Frei Rubião, diante das duas amigas, pronunciou devagar, quase silabicamente, o nome e a função do promissor protetor de Ana Néri: – O senhor presidente da Província da Bahia, o doutor Manuel Pinto de Sousa Dantas!
Ana e Bárbara se aproximaram silenciosas. – O senhor tem contato com ele, frei? – quis saber Bárbara. Continuou: – É amigo do senhor? – Não, não é meu amigo, mas tenho amigos que o são e poderão ajudar…
Ana bateu palmas, alegre. Frei Rubião se espantou com a atitude. – Perdão! Perdoa-me, frei Rubião, não é adequado tal comportamento aqui no claustro… – Deixa! Deixa disso, dona Ana – falava sorrindo. – Ao menos não vejo mais lágrimas. A esperança já lhe deu alento e contentamento.
Ana sorriu satisfeita.
– O que faremos, então? Como poderemos ser vistas pelo presidente da Província da Bahia, e ele se interessar pela causa de nossa Ana? – falava como pensava Bárbara. – … hummm. Como poderemos ser vistas… – repetiu Ana, feliz. – Pois bem, organizaremos uma festa onde estarão os amigos do frei Rubião e o presidente Manuel Pinto – articulou Bárbara.

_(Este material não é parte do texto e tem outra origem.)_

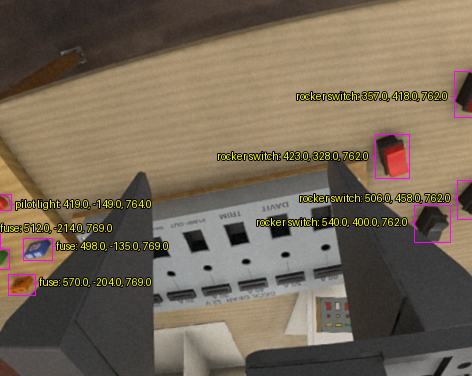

Ana e frei Rubião se entreolharam e concordaram com a cabeça, silenciosamente. – Bendita e bendita a hora que me veio visitar, Bárbara – disse Ana, beijando as faces da amiga. – Agora, precisaremos saber quais pratos ele e a mulher mais apreciam – concluiu.
Bárbara fixou o frei. – Ele é casado? – indagou. – Não sei, mas deve ser; fácil de saber… – respondeu o homem.
Ana foi ao encontro de frei Rubião, beijou-lhe a mão direita e agradeceu: – Meu frei, estou satisfeita demais! Organizaremos imediatamente uma recepção. Logo comunicaremos ao senhor, pode ser assim?
Que bom! Que bom que esta mulher forte logo recobrou o ânimo. Veja como está! Contente… há pouco era um abismo de prostração e vazios! Valha-me Deus que permaneça assim sempre! Amém!
– Claro, minha filha. Contem comigo! Hoje mesmo procurarei aqueles que são do relacionamento do presidente.
Quando se fixaram, ambos perceberam a formidável cumplicidade que tramavam. – Vamos tomar um café, então – convidou o frei. – Sim, agora vamos! – retrucou Ana, empolgada.
E as duas se precipitaram à frente do frade, alvoroçadas, o homem andava rápido, mas agora eram elas: Ana e Bárbara.